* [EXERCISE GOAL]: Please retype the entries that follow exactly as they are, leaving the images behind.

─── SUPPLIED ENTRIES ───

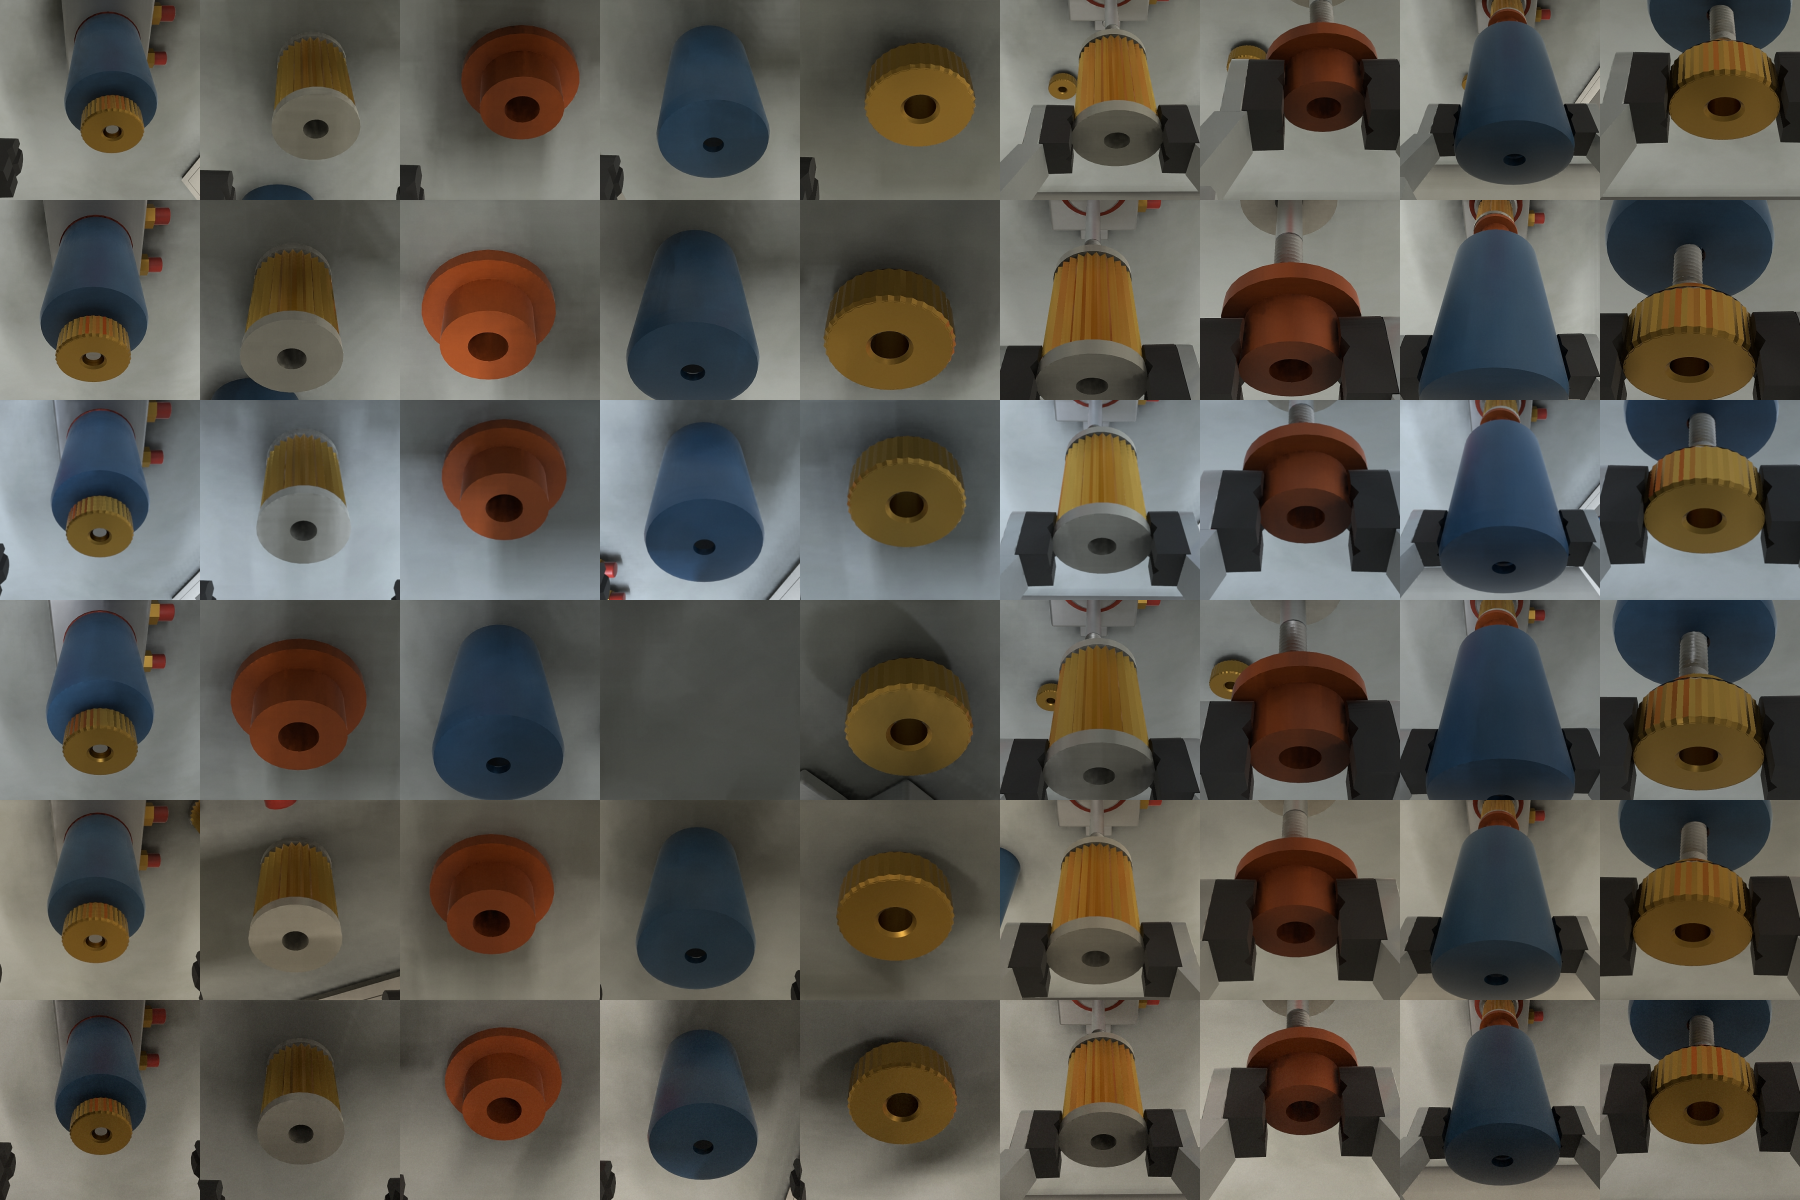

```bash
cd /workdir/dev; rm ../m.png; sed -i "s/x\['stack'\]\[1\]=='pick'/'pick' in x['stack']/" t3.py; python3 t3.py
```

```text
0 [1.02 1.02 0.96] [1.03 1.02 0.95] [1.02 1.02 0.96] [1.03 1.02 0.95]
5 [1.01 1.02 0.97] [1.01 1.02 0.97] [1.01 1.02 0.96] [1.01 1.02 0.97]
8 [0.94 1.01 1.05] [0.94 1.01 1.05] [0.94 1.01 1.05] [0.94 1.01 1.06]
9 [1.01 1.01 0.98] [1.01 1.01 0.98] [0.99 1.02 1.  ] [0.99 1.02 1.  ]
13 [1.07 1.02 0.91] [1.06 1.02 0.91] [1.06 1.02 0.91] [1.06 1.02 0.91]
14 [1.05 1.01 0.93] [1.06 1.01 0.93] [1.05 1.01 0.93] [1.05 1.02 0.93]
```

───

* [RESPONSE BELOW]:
```bash
cd /workdir/dev; rm ../m.png; sed -i "s/x\['stack'\]\[1\]=='pick'/'pick' in x['stack']/" t3.py; python3 t3.py
```

```text
0 [1.02 1.02 0.96] [1.03 1.02 0.95] [1.02 1.02 0.96] [1.03 1.02 0.95]
5 [1.01 1.02 0.97] [1.01 1.02 0.97] [1.01 1.02 0.96] [1.01 1.02 0.97]
8 [0.94 1.01 1.05] [0.94 1.01 1.05] [0.94 1.01 1.05] [0.94 1.01 1.06]
9 [1.01 1.01 0.98] [1.01 1.01 0.98] [0.99 1.02 1.  ] [0.99 1.02 1.  ]
13 [1.07 1.02 0.91] [1.06 1.02 0.91] [1.06 1.02 0.91] [1.06 1.02 0.91]
14 [1.05 1.01 0.93] [1.06 1.01 0.93] [1.05 1.01 0.93] [1.05 1.02 0.93]
```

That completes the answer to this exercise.